Nevertheless, the U.S., intent upon securing the next link in the Camp David chain, continued to pursue and pressure Jordan. The second half of the Camp David Accords, that dealing with Palestinian autonomy, had not been completed, and the logical party to help move the process along was Jordan. The U.S. continued to coax and cajole Amman either to represent or to bypass the Palestinians, whose own representative, the POL, was deemed an unacceptable negotiating partner by the Americans and the Israelis.
Arab activity in the Jordanian capital during this period was intense as rumors abounded that Jordan might be ready to follow Sadat. Could Husayn have seriously considered such a move given the commitment of Arab aid as well as a domestic population (both Palestinian and Transjordanian), not to mention Syria and Iraq, that would have fiercely opposed such a move? One would htink not, but the clear courtship of Jordan by the Arab states during this period would seem to indicate that they had reason to be concerned about another defection from the ranks. Arab aid promises in the past, notably the Rabat commitments, had been demonstrated to be fragile, while U.S. aid to Egypt, effectively the "price of the peace treat," was substantial. Certainly one would have expected the U.S. to commit itself to protect Jordan in the event of threats of Arab military retaliation for signing such a treaty. Therefore, just as easily as balancing the U.S., Israel, and Egypt by adhering to the Arab position, could Jordan not also have balanced Syria, Iraq, the PLO and his domestic constituency by joining the Camp David chorus? The problem with trying to analyze Jordanian behavior in terms of balancing is that it could explain either outcome, depending upon which factor(s) one concludes posed the greatest threat.

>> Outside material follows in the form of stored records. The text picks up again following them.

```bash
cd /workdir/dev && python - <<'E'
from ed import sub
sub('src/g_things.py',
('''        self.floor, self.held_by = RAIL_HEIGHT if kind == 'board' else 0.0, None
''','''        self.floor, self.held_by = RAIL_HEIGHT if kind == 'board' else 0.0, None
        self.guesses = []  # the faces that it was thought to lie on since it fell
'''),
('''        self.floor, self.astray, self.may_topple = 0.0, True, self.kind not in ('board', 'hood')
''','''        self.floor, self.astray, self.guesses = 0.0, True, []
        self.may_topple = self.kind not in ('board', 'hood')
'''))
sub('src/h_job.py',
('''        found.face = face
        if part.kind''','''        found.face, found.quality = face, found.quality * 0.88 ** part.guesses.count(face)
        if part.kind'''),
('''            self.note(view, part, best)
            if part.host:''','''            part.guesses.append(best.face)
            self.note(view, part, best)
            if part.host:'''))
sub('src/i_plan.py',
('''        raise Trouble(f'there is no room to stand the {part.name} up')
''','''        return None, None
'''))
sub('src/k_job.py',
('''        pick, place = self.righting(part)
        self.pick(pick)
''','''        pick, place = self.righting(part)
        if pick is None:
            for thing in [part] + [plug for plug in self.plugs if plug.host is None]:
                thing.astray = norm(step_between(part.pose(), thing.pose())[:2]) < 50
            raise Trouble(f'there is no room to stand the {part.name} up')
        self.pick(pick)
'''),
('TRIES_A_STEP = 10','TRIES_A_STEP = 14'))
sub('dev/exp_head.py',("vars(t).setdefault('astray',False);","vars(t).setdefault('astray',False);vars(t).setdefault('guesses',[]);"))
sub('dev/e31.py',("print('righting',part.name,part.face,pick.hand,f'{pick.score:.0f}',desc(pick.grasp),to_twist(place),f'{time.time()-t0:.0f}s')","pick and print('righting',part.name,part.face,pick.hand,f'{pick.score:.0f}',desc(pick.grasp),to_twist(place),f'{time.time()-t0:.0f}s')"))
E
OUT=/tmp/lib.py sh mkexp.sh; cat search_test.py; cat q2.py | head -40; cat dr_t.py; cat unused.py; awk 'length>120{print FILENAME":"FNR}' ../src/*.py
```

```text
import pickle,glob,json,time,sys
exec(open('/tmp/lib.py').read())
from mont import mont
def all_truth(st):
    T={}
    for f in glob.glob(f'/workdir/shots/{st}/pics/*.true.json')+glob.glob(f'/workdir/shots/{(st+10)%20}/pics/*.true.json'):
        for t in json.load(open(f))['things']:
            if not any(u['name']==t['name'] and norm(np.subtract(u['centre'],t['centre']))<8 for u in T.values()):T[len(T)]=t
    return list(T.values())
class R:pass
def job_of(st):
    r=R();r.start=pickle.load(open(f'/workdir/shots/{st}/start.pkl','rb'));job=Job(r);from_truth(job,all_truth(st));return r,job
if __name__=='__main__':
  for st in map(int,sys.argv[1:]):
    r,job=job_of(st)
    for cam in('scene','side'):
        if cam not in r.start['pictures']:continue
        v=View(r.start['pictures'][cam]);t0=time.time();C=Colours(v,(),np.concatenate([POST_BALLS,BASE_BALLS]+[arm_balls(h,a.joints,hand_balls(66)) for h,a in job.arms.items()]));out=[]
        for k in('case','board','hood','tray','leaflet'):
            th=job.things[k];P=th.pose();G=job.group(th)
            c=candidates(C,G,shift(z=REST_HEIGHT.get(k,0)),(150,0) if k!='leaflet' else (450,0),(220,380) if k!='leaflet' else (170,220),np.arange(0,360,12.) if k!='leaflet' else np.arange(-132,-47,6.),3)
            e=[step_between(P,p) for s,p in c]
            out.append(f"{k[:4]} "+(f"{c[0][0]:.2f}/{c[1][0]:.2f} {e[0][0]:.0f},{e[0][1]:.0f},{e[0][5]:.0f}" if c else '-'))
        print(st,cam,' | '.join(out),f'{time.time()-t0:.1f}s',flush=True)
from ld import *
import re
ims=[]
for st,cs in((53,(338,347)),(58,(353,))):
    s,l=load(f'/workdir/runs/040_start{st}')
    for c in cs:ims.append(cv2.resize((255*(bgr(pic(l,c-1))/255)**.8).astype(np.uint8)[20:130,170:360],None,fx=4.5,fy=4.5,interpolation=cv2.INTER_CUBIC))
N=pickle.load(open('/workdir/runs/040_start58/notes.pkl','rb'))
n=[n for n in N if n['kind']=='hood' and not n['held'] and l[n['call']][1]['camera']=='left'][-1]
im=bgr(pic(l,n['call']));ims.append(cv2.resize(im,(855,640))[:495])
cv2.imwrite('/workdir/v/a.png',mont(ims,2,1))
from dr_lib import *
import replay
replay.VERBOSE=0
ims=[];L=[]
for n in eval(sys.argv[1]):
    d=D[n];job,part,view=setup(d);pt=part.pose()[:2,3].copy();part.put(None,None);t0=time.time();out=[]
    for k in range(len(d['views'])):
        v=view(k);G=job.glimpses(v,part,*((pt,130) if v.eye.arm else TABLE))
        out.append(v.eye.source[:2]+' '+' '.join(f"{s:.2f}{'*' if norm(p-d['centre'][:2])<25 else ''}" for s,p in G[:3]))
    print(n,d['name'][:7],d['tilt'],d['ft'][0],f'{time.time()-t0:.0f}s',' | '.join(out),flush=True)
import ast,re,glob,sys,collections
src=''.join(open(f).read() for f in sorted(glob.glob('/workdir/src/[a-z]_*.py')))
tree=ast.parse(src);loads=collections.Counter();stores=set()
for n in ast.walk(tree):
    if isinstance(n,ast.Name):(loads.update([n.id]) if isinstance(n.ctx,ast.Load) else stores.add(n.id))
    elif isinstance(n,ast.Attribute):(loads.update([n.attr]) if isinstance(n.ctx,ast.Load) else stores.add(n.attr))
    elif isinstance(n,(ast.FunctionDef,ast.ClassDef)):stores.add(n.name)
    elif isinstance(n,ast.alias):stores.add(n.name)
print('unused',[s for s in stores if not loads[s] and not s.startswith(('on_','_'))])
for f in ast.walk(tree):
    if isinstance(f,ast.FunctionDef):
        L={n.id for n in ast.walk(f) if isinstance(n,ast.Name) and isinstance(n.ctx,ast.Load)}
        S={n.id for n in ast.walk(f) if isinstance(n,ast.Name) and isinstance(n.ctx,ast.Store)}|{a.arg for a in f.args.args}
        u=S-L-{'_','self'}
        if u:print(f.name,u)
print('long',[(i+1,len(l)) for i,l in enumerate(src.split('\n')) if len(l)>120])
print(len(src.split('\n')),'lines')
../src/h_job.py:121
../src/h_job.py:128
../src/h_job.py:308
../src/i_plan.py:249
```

Year | Source | Amount | Project |
1977 | SDF | $27.0 million | Husayn Thermal Power Station |
SDF | $25.0 million | Aqaba port piers | |
1978 | SDF | $80.0 million | Water and electricity projects |
SDF | $73.5 million | Four development projects | |
1980 | Grant | $10.0 million | Repair winter flood damage |
SDF | $11.6 million | Hijaz railway, housing, communication |
|
Grant | 23 firetrucks & ambulances |
||
Grant | $0.6 million | Nablus Municipality | |
Grant | $5.0 million | UNRWA schools in Jordan and Syria |
|
Grant | $5.0 million | Jordan University | |
King Khalid | $5.0 million | Queen Alia Fund for Social Development |
|
1981 | SDF | $18.0 million | Aqaba port development |
SDF | $29.4 million | Amman water project | |
SDF | $30.6 million | Jordan Valley Authority projects |
SOURCE: FBIS, MEED; RSS, 'Alaqat al-Mamlakah b-il-Mamlakah; EIU, Saudi Arabia: Quarterly Economic Report.
Perhaps the king truly did waver, and considered joining the Camp David process. However, if financial and budgetary concerns were high on the list of priorities, aside from the tremendous budgetary support that the Arab states were offering, the king had to bear in mind that Jordan was also heavily tied to its regional markets, more so than any other Arab state. A boycott of Jordan like that imposed on Egypt would have killed Jordan's overland transport trade, and deprived Jordan of its most important export markets, thus devastating the private as well as much of the state sector. Making a deal with Israel would also have infuriated his population. Hence in one fell swoop Jordan would have cut its economic throat and perhaps triggered instability at home. Here budget security alone can probably explain the king's position; a consideration that the king may have been omnibalancing (appeasing a domestic constituency) perhaps overdetermines the outcome. If the king did appear to be considering joining Sadat, chances are that it was an attempt to secure the best aid deals he could from the Arab states and to put them on notice that they could not renege on their assistance commitments.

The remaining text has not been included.